Рассмотрим сущность метода. Пусть титруют раствор NaBr рабочим раствором AgNO3. В растворе протекает реакция образования осадка:
NaBr + AgNO3 AgBr↓
Очевидно, что осадок AgBr выделяется из раствора до тех пор, пока еще имеется избыток ионов Br. Если теперь в конце титрования отбирать небольшие порции титруемого раствора и добавлять к ним 1 каплю разбавленного в 10 раз раствора титранта AgNO3, то можно точно установить момент прекращения выделения осадка, тем боле, что вблизи Т.Э. AgBr коагулирует, собираясь на дне в виде крупных творожистых хлопьев.
При определении хлорид-ионов приходится использовать два раствора с реагентами: AgNO3 и NaCl, так как растворимость хлорида серебра значительно выше, чем бромида. Для фиксации Т.Э. отбирают 2-е пробы титруемого раствора. В одну из них добавляют раствор AgNO3, а в другую NaCl. В зависимости от оттитрованности определяемых ионов Cl меняется мутность растворов в обоих пробах. Разберем это на примере.
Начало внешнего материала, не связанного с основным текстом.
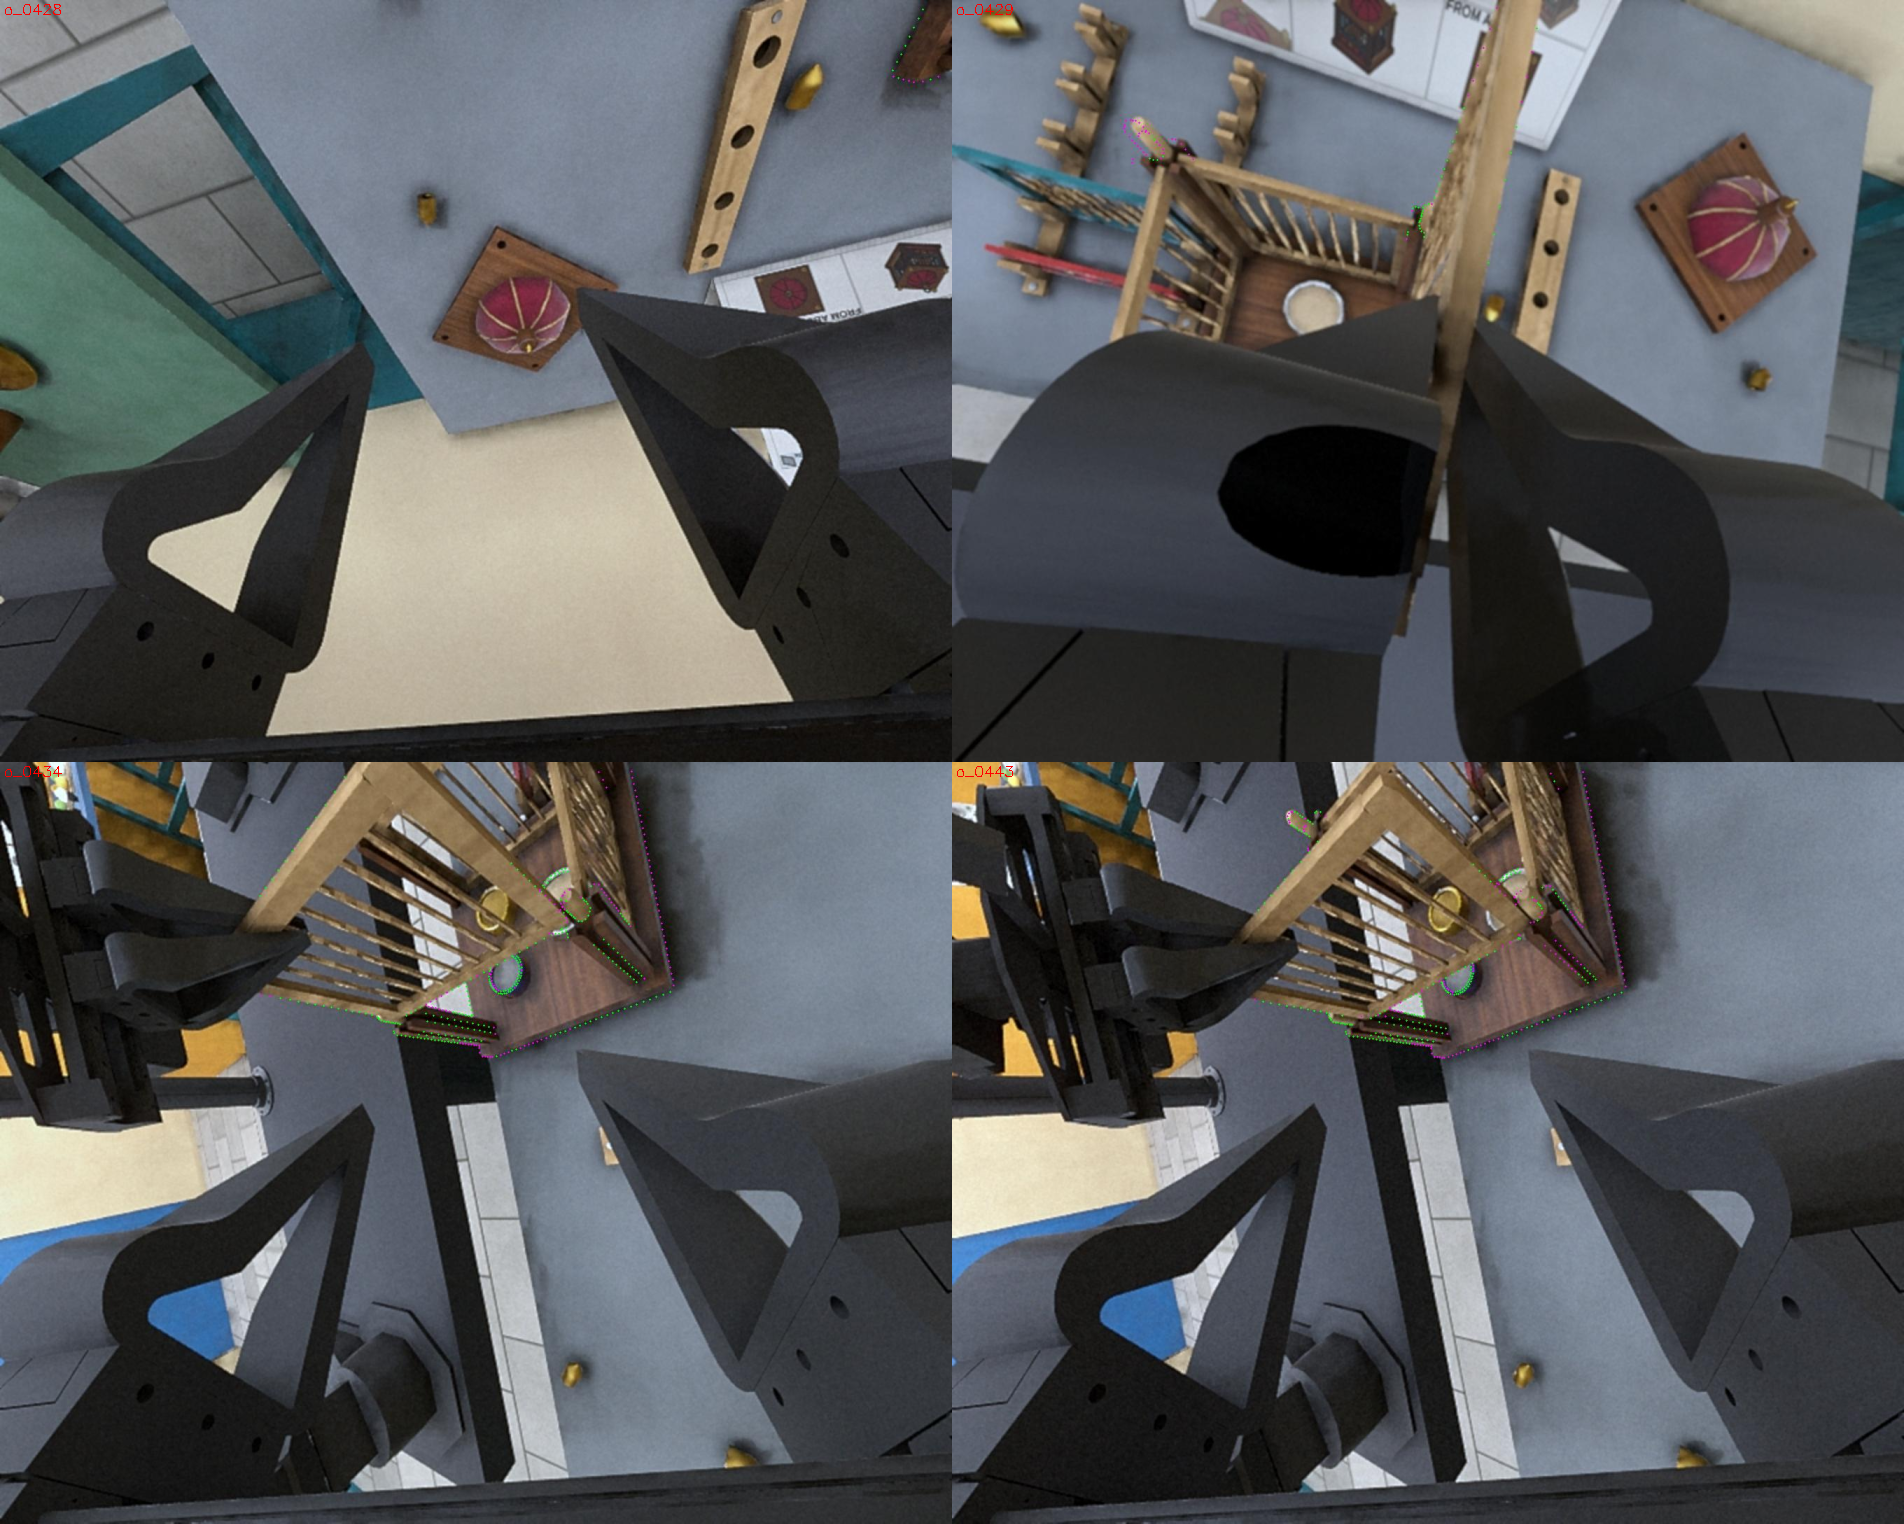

Пусть в 1-ю пробирку с пробой добавляют 1 каплю разбавленного титранта AgNO3, а во 2-ю – раствор NaCl той же концентрации. При этом возможны три варианта помутнения проб:
а) Раствор с добавкой AgNO3 более мутный, чем проба с NaCl; так как во 2-й пробирке осадок не образуется раствор недотитрован и содержит избыток хлорид-ионов Cl.
б) помутнение в обоих пробирках одинаково, так как добавление одноименных ионов (Ag+ и Cl) в образовавшейся насыщенный раствор AgCl в одинаковой степени понижают растворимость соли AgCl и вызывают образование частиц осадка – точка эквивалентности.
в) В 1-й пробирке с AgNO3 помутнения нет, а во-второй происходит помутнение раствора и образование осадка за счет реакции избытка Ag+ с NaCl – раствор перетитрован и содержит избыток ионов Ag+.
Следовательно, если титровать достаточно разбавленный раствор хлорида, то отбор 2-х одинаковых проб вблизи точки эквивалентности практически не должен сказаться на точности полученного результата, а само положение Т.Э. определяется равной степенью помутнения проб при добавлении в одну из них AgNO3, а в другую – NaCl.